The recent decision by the national Lowe’s Home Improvement chain to pull its advertising from “All-American Muslim,” a TLC reality show, has landed the company in a public relations mess. The home improvement chain made its decision after being targeted, along with other advertisers, by a religious-right Christian activist group called the Florida Family Association.

The group has condemned the show, a reality series which follows five Muslim families in Dearborn, Michigan, as “propaganda” on its website.

Here’s what Lowe’s posted on its Facebook page explaining its decision to pull the ads:

Individuals and groups have strong political and societal views on this topic, and this program became a lightning rod for many of those views. As a result we did pull our advertising on this program. We believe it is best to respectfully defer to communities, individuals and groups to discuss and consider such issues of importance.

A post yesterday by KPCC’s Yasmin Nouh addressing the anatomy of the Lowe’s controversy drew a long string of comments from readers sharing their thoughts, some of them pretty interesting. Here they are, unedited.

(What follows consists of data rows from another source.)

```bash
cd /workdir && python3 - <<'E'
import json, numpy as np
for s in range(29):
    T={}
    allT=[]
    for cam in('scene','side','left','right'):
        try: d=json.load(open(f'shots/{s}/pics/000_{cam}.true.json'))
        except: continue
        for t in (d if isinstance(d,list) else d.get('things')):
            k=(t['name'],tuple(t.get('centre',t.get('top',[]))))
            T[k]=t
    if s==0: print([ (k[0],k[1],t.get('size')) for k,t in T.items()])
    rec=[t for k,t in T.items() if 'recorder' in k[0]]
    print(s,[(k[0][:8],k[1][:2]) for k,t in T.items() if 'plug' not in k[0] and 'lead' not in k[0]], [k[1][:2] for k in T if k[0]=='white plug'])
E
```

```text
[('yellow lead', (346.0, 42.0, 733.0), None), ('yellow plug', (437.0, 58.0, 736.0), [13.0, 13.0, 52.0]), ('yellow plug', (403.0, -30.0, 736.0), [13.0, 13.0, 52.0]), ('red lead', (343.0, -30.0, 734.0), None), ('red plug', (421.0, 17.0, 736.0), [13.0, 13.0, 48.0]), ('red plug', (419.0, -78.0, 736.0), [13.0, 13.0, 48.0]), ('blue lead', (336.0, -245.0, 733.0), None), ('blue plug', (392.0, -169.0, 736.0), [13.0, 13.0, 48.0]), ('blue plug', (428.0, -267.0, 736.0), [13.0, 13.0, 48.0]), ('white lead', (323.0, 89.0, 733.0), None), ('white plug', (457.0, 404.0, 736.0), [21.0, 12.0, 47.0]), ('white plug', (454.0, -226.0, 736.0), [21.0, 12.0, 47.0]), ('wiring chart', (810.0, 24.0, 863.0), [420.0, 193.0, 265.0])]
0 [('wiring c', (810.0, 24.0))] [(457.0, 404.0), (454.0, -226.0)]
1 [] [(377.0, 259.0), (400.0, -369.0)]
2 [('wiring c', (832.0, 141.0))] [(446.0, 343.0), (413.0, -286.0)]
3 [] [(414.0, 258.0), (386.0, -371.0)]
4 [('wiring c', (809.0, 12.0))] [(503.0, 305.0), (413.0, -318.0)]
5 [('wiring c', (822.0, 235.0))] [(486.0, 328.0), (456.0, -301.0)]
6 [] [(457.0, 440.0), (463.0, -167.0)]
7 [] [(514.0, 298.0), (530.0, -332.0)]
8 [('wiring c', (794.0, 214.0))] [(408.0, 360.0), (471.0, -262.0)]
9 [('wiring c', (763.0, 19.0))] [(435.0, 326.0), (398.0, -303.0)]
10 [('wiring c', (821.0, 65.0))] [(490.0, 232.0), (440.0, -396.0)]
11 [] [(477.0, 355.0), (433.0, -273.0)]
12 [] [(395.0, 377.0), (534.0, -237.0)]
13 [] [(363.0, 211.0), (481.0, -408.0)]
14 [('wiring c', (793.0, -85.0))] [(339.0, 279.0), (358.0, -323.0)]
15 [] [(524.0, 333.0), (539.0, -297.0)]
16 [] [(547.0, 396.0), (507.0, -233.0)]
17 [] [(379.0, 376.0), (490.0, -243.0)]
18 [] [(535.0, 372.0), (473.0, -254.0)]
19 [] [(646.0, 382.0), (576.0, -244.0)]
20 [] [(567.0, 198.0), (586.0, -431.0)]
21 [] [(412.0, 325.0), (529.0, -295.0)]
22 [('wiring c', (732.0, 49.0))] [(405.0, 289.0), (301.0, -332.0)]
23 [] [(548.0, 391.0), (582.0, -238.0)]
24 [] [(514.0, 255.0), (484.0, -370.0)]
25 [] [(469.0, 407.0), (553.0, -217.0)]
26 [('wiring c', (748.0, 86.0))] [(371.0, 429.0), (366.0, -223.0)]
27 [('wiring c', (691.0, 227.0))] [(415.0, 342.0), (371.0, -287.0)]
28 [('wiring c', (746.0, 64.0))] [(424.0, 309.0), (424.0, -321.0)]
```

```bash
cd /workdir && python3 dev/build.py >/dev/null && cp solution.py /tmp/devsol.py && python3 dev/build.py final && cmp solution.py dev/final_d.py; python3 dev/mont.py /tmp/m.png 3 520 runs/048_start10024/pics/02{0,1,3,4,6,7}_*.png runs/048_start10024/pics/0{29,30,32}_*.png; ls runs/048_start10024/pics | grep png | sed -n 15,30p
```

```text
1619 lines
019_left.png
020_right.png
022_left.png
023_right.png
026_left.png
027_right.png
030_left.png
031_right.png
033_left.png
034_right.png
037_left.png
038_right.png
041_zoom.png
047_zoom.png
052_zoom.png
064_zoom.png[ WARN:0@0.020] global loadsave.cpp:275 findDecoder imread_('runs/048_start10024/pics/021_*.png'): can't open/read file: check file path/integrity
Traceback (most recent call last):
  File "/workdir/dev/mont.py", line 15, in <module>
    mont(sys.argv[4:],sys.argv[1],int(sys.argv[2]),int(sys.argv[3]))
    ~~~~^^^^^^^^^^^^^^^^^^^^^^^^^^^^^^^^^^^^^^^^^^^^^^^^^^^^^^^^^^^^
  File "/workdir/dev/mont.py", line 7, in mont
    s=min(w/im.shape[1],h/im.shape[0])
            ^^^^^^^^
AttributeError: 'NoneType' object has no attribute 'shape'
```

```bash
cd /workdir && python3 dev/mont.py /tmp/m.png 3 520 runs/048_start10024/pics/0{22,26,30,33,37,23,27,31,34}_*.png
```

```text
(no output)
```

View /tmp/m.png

Mandingo wrote in support of the boycott that critics of Lowe’s have called for, and regarding hip hop mogul Russell Simmons supporting the show and buying remaining ad time:

I am boycotting Lowes and support Rusell simson in boycotting them. There should be repercautions for Blantant prejudices

Jskdn wrote:

I think commercial sponsors should only be concerned with the audience they reach and stay out of issues around the programing content. Otherwise they will needlessly involve themselves into political controversies that shouldn’t be their concern. Of course that principle would also apply to the John and Ken show.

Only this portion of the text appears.